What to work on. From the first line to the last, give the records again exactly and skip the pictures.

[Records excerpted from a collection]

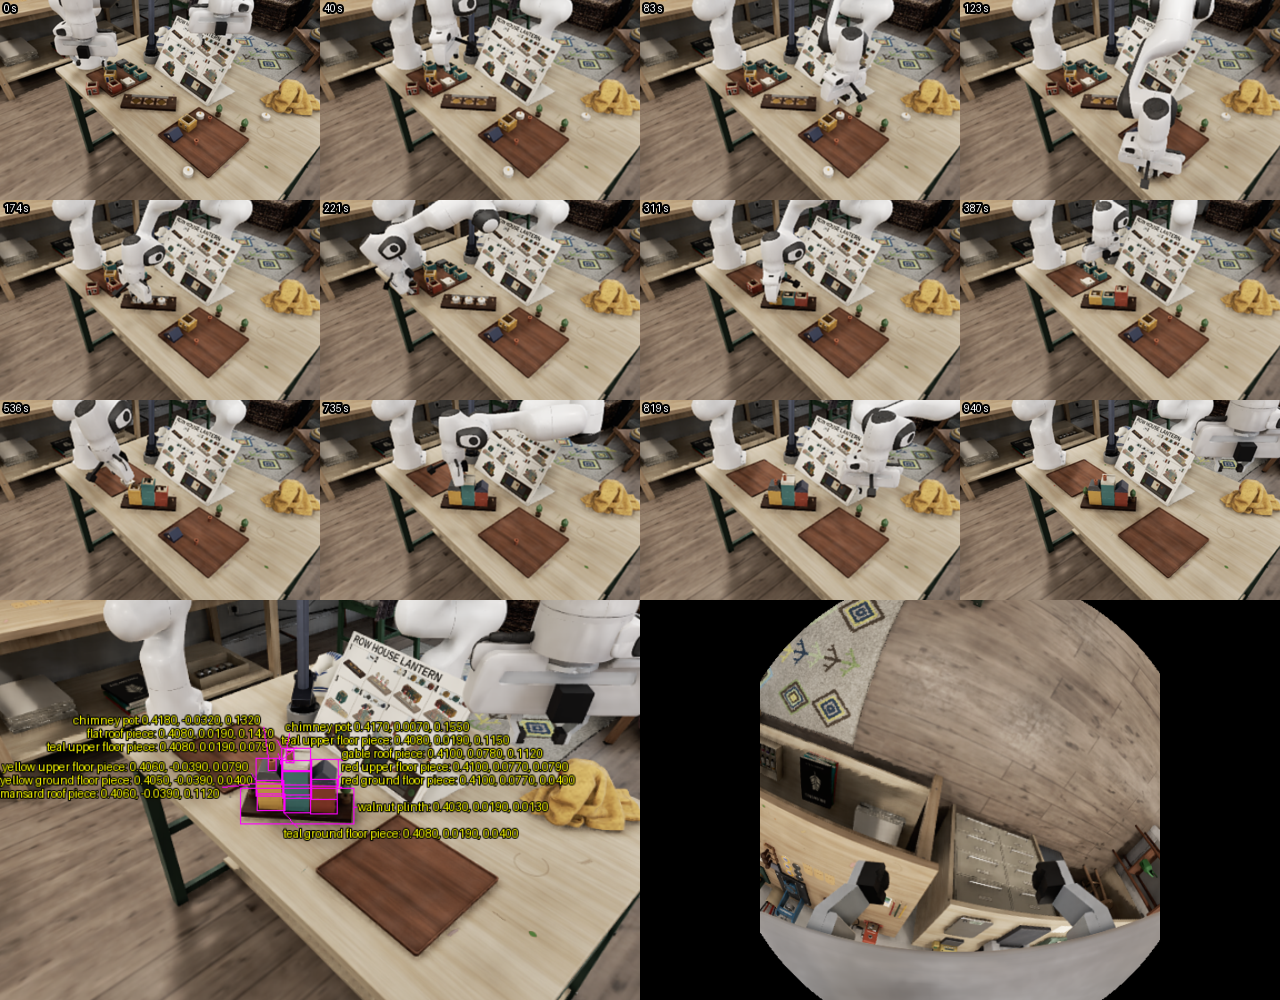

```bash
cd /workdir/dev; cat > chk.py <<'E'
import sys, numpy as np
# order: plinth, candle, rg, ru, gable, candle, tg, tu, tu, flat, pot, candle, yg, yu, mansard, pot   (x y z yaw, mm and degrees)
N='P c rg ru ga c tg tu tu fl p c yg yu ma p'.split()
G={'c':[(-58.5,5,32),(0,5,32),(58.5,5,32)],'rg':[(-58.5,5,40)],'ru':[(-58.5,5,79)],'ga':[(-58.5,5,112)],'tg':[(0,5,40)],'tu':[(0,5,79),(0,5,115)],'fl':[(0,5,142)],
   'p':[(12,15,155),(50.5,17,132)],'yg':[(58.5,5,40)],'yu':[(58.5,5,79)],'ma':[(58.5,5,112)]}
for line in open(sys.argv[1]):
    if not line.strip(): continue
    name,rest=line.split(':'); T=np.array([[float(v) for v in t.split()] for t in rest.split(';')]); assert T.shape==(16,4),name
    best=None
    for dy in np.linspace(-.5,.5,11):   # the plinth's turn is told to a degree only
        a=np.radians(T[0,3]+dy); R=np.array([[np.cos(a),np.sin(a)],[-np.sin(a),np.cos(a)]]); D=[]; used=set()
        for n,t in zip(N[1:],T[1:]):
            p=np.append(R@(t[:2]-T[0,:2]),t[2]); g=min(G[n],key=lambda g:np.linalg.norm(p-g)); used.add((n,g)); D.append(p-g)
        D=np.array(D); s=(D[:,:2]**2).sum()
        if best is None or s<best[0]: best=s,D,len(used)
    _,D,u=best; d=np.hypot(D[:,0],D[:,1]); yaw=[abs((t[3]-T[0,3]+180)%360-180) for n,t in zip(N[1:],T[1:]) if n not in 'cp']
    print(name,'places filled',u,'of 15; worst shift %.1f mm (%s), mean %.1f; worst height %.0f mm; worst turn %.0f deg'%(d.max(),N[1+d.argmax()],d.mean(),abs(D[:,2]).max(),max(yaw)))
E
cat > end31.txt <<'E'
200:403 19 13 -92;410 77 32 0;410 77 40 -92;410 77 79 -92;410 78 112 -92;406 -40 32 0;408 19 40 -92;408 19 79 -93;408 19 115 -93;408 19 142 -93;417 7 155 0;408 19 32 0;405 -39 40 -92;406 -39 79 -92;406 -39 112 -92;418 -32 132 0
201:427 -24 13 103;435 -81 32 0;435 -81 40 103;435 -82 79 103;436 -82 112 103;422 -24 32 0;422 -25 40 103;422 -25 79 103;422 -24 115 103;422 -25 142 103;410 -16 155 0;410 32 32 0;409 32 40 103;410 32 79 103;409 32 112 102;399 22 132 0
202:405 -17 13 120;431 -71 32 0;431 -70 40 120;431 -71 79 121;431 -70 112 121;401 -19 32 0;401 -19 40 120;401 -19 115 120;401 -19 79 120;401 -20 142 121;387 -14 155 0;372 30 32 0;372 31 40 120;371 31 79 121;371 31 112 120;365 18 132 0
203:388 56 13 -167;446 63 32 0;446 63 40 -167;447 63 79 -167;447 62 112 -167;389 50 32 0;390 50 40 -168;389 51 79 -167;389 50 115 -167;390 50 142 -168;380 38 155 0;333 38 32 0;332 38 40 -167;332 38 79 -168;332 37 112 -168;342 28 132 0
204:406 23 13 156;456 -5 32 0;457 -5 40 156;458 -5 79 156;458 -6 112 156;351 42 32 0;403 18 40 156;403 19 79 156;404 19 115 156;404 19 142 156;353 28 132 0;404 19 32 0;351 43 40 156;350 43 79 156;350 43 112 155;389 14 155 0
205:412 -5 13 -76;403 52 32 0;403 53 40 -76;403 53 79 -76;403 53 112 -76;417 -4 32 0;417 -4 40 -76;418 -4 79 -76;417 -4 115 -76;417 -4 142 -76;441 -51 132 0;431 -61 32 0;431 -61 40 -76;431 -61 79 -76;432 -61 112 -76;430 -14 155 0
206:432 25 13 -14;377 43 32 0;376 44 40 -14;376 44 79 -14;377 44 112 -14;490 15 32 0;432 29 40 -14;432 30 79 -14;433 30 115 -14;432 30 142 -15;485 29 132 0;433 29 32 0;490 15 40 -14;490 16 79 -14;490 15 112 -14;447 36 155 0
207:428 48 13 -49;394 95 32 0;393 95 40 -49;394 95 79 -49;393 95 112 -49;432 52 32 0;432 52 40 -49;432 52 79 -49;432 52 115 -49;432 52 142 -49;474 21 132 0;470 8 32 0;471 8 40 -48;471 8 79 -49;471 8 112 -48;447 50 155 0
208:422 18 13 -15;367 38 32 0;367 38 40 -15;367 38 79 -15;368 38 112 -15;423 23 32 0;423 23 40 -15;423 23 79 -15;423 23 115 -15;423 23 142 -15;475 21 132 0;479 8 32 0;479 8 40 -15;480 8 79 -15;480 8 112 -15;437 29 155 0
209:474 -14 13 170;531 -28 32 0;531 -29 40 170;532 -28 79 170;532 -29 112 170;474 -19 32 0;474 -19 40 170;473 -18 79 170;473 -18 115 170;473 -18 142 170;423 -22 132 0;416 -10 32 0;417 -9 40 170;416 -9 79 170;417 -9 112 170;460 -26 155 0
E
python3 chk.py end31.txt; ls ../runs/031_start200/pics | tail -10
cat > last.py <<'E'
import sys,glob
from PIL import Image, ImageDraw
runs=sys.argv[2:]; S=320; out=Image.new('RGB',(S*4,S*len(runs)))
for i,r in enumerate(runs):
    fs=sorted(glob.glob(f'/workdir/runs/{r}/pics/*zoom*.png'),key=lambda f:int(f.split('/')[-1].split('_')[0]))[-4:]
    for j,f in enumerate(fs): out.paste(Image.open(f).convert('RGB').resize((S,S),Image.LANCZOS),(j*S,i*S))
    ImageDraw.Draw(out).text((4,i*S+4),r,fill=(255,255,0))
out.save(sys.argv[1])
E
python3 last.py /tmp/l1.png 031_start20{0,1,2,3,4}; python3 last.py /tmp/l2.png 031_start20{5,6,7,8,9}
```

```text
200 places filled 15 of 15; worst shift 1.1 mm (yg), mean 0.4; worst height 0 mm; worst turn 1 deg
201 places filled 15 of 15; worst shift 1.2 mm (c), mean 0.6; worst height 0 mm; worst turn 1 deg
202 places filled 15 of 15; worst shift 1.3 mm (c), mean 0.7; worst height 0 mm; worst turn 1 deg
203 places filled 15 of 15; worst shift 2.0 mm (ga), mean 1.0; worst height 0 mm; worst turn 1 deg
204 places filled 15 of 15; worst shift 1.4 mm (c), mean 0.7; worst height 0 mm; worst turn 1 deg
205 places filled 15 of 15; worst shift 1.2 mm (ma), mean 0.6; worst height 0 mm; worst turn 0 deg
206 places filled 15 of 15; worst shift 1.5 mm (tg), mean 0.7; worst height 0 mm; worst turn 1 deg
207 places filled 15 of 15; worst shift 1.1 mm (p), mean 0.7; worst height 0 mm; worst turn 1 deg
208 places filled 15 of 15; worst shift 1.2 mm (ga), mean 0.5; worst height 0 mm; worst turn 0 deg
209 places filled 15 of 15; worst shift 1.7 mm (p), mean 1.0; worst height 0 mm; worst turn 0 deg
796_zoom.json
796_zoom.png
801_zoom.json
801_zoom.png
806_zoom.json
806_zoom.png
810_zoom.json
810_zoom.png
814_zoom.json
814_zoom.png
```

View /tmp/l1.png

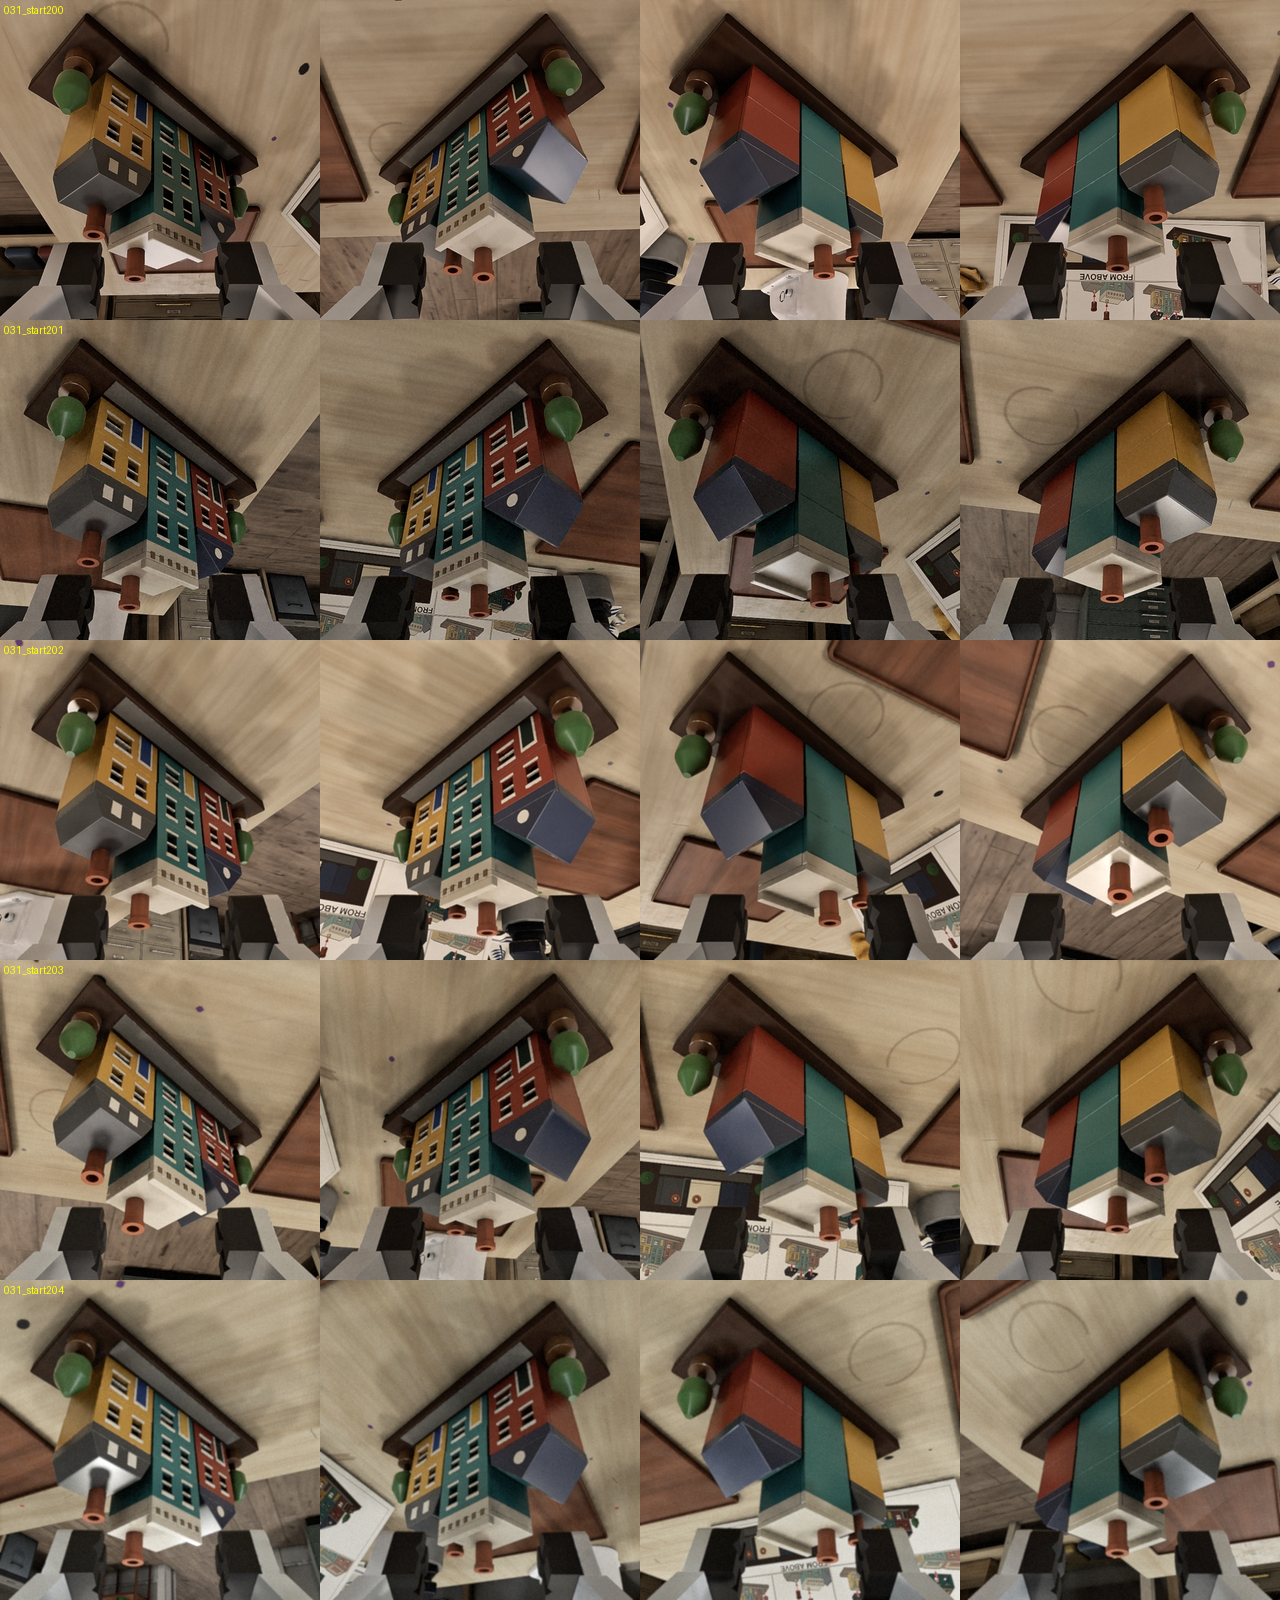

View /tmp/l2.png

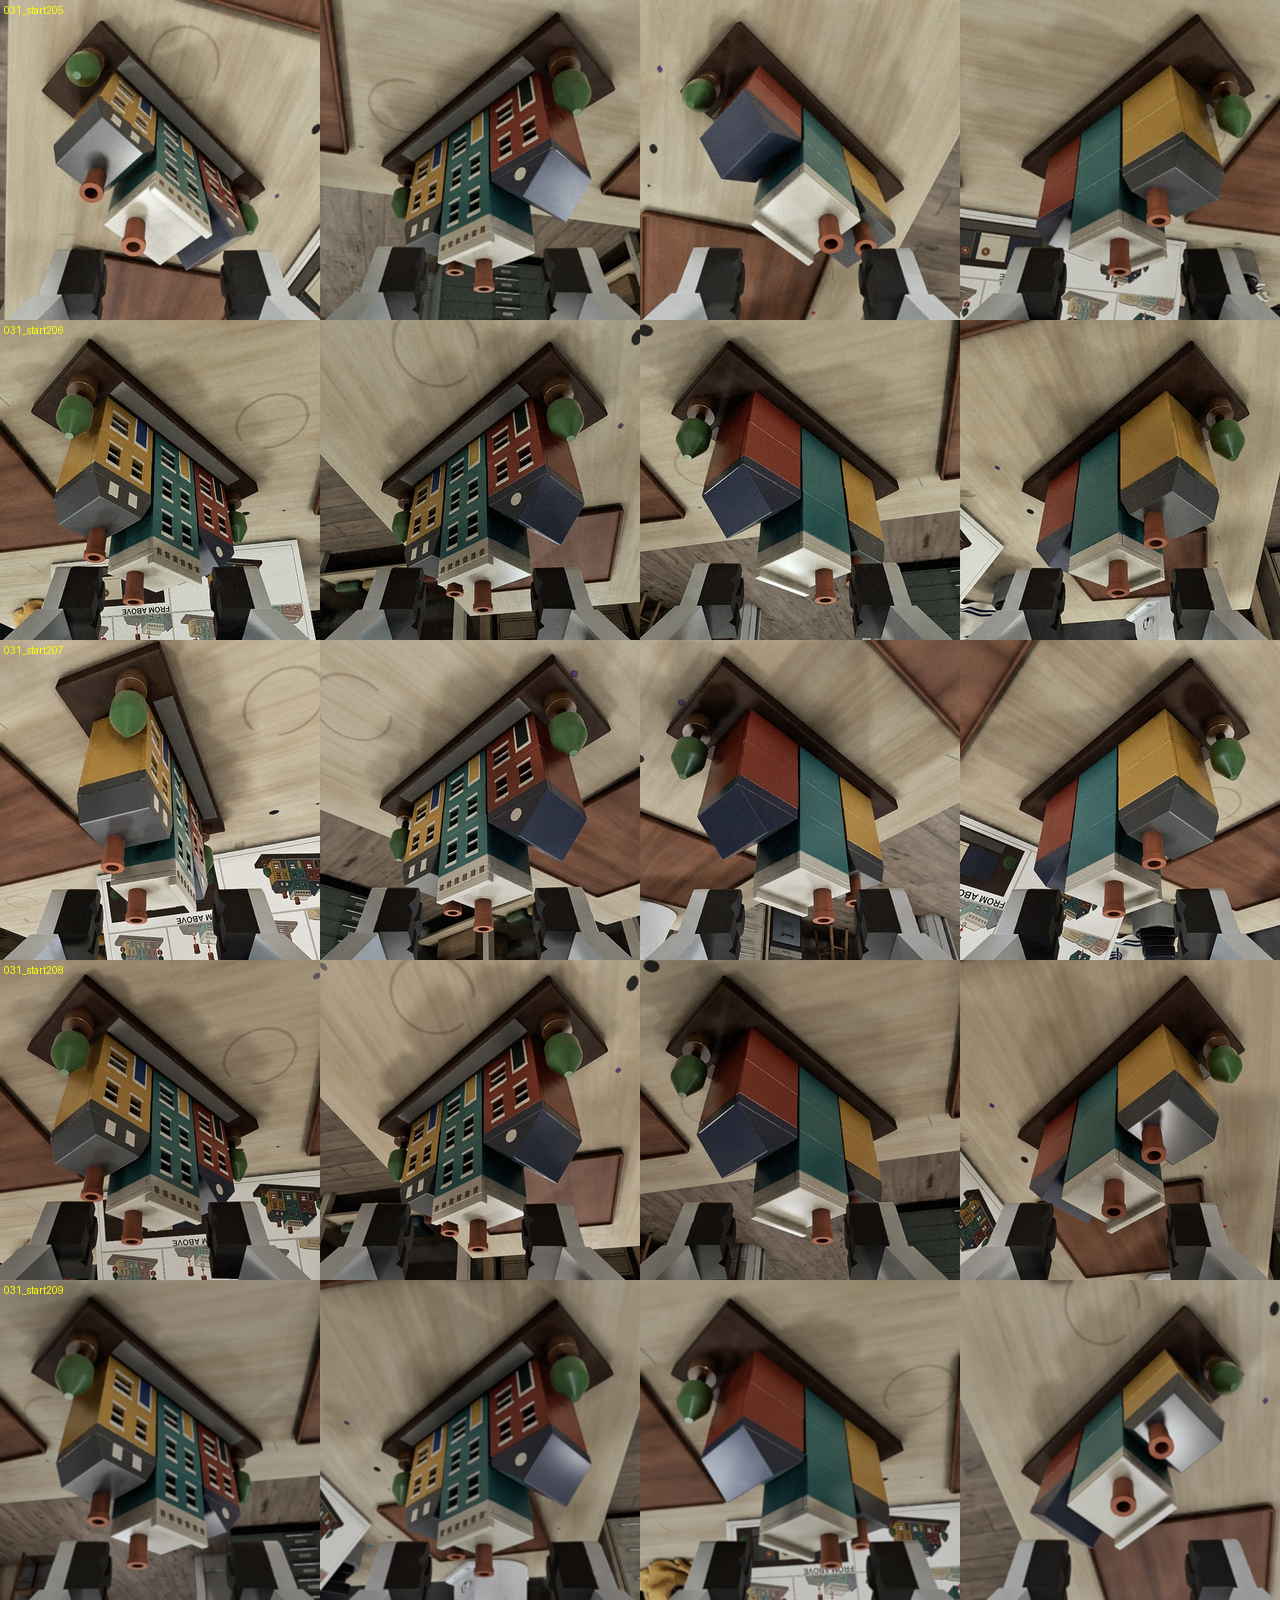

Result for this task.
```bash
cd /workdir/dev; cat > chk.py <<'E'
import sys, numpy as np
# order: plinth, candle, rg, ru, gable, candle, tg, tu, tu, flat, pot, candle, yg, yu, mansard, pot   (x y z yaw, mm and degrees)
N='P c rg ru ga c tg tu tu fl p c yg yu ma p'.split()
G={'c':[(-58.5,5,32),(0,5,32),(58.5,5,32)],'rg':[(-58.5,5,40)],'ru':[(-58.5,5,79)],'ga':[(-58.5,5,112)],'tg':[(0,5,40)],'tu':[(0,5,79),(0,5,115)],'fl':[(0,5,142)],
   'p':[(12,15,155),(50.5,17,132)],'yg':[(58.5,5,40)],'yu':[(58.5,5,79)],'ma':[(58.5,5,112)]}
for line in open(sys.argv[1]):
    if not line.strip(): continue
    name,rest=line.split(':'); T=np.array([[float(v) for v in t.split()] for t in rest.split(';')]); assert T.shape==(16,4),name
    best=None
    for dy in np.linspace(-.5,.5,11):   # the plinth's turn is told to a degree only
        a=np.radians(T[0,3]+dy); R=np.array([[np.cos(a),np.sin(a)],[-np.sin(a),np.cos(a)]]); D=[]; used=set()
        for n,t in zip(N[1:],T[1:]):
            p=np.append(R@(t[:2]-T[0,:2]),t[2]); g=min(G[n],key=lambda g:np.linalg.norm(p-g)); used.add((n,g)); D.append(p-g)
        D=np.array(D); s=(D[:,:2]**2).sum()
        if best is None or s<best[0]: best=s,D,len(used)
    _,D,u=best; d=np.hypot(D[:,0],D[:,1]); yaw=[abs((t[3]-T[0,3]+180)%360-180) for n,t in zip(N[1:],T[1:]) if n not in 'cp']
    print(name,'places filled',u,'of 15; worst shift %.1f mm (%s), mean %.1f; worst height %.0f mm; worst turn %.0f deg'%(d.max(),N[1+d.argmax()],d.mean(),abs(D[:,2]).max(),max(yaw)))
E
cat > end31.txt <<'E'
200:403 19 13 -92;410 77 32 0;410 77 40 -92;410 77 79 -92;410 78 112 -92;406 -40 32 0;408 19 40 -92;408 19 79 -93;408 19 115 -93;408 19 142 -93;417 7 155 0;408 19 32 0;405 -39 40 -92;406 -39 79 -92;406 -39 112 -92;418 -32 132 0
201:427 -24 13 103;435 -81 32 0;435 -81 40 103;435 -82 79 103;436 -82 112 103;422 -24 32 0;422 -25 40 103;422 -25 79 103;422 -24 115 103;422 -25 142 103;410 -16 155 0;410 32 32 0;409 32 40 103;410 32 79 103;409 32 112 102;399 22 132 0
202:405 -17 13 120;431 -71 32 0;431 -70 40 120;431 -71 79 121;431 -70 112 121;401 -19 32 0;401 -19 40 120;401 -19 115 120;401 -19 79 120;401 -20 142 121;387 -14 155 0;372 30 32 0;372 31 40 120;371 31 79 121;371 31 112 120;365 18 132 0
203:388 56 13 -167;446 63 32 0;446 63 40 -167;447 63 79 -167;447 62 112 -167;389 50 32 0;390 50 40 -168;389 51 79 -167;389 50 115 -167;390 50 142 -168;380 38 155 0;333 38 32 0;332 38 40 -167;332 38 79 -168;332 37 112 -168;342 28 132 0
204:406 23 13 156;456 -5 32 0;457 -5 40 156;458 -5 79 156;458 -6 112 156;351 42 32 0;403 18 40 156;403 19 79 156;404 19 115 156;404 19 142 156;353 28 132 0;404 19 32 0;351 43 40 156;350 43 79 156;350 43 112 155;389 14 155 0
205:412 -5 13 -76;403 52 32 0;403 53 40 -76;403 53 79 -76;403 53 112 -76;417 -4 32 0;417 -4 40 -76;418 -4 79 -76;417 -4 115 -76;417 -4 142 -76;441 -51 132 0;431 -61 32 0;431 -61 40 -76;431 -61 79 -76;432 -61 112 -76;430 -14 155 0
206:432 25 13 -14;377 43 32 0;376 44 40 -14;376 44 79 -14;377 44 112 -14;490 15 32 0;432 29 40 -14;432 30 79 -14;433 30 115 -14;432 30 142 -15;485 29 132 0;433 29 32 0;490 15 40 -14;490 16 79 -14;490 15 112 -14;447 36 155 0
207:428 48 13 -49;394 95 32 0;393 95 40 -49;394 95 79 -49;393 95 112 -49;432 52 32 0;432 52 40 -49;432 52 79 -49;432 52 115 -49;432 52 142 -49;474 21 132 0;470 8 32 0;471 8 40 -48;471 8 79 -49;471 8 112 -48;447 50 155 0
208:422 18 13 -15;367 38 32 0;367 38 40 -15;367 38 79 -15;368 38 112 -15;423 23 32 0;423 23 40 -15;423 23 79 -15;423 23 115 -15;423 23 142 -15;475 21 132 0;479 8 32 0;479 8 40 -15;480 8 79 -15;480 8 112 -15;437 29 155 0
209:474 -14 13 170;531 -28 32 0;531 -29 40 170;532 -28 79 170;532 -29 112 170;474 -19 32 0;474 -19 40 170;473 -18 79 170;473 -18 115 170;473 -18 142 170;423 -22 132 0;416 -10 32 0;417 -9 40 170;416 -9 79 170;417 -9 112 170;460 -26 155 0
E
python3 chk.py end31.txt; ls ../runs/031_start200/pics | tail -10
cat > last.py <<'E'
import sys,glob
from PIL import Image, ImageDraw
runs=sys.argv[2:]; S=320; out=Image.new('RGB',(S*4,S*len(runs)))
for i,r in enumerate(runs):
    fs=sorted(glob.glob(f'/workdir/runs/{r}/pics/*zoom*.png'),key=lambda f:int(f.split('/')[-1].split('_')[0]))[-4:]
    for j,f in enumerate(fs): out.paste(Image.open(f).convert('RGB').resize((S,S),Image.LANCZOS),(j*S,i*S))
    ImageDraw.Draw(out).text((4,i*S+4),r,fill=(255,255,0))
out.save(sys.argv[1])
E
python3 last.py /tmp/l1.png 031_start20{0,1,2,3,4}; python3 last.py /tmp/l2.png 031_start20{5,6,7,8,9}
```

```text
200 places filled 15 of 15; worst shift 1.1 mm (yg), mean 0.4; worst height 0 mm; worst turn 1 deg
201 places filled 15 of 15; worst shift 1.2 mm (c), mean 0.6; worst height 0 mm; worst turn 1 deg
202 places filled 15 of 15; worst shift 1.3 mm (c), mean 0.7; worst height 0 mm; worst turn 1 deg
203 places filled 15 of 15; worst shift 2.0 mm (ga), mean 1.0; worst height 0 mm; worst turn 1 deg
204 places filled 15 of 15; worst shift 1.4 mm (c), mean 0.7; worst height 0 mm; worst turn 1 deg
205 places filled 15 of 15; worst shift 1.2 mm (ma), mean 0.6; worst height 0 mm; worst turn 0 deg
206 places filled 15 of 15; worst shift 1.5 mm (tg), mean 0.7; worst height 0 mm; worst turn 1 deg
207 places filled 15 of 15; worst shift 1.1 mm (p), mean 0.7; worst height 0 mm; worst turn 1 deg
208 places filled 15 of 15; worst shift 1.2 mm (ga), mean 0.5; worst height 0 mm; worst turn 0 deg
209 places filled 15 of 15; worst shift 1.7 mm (p), mean 1.0; worst height 0 mm; worst turn 0 deg
796_zoom.json
796_zoom.png
801_zoom.json
801_zoom.png
806_zoom.json
806_zoom.png
810_zoom.json
810_zoom.png
814_zoom.json
814_zoom.png
```

View /tmp/l1.png


View /tmp/l2.png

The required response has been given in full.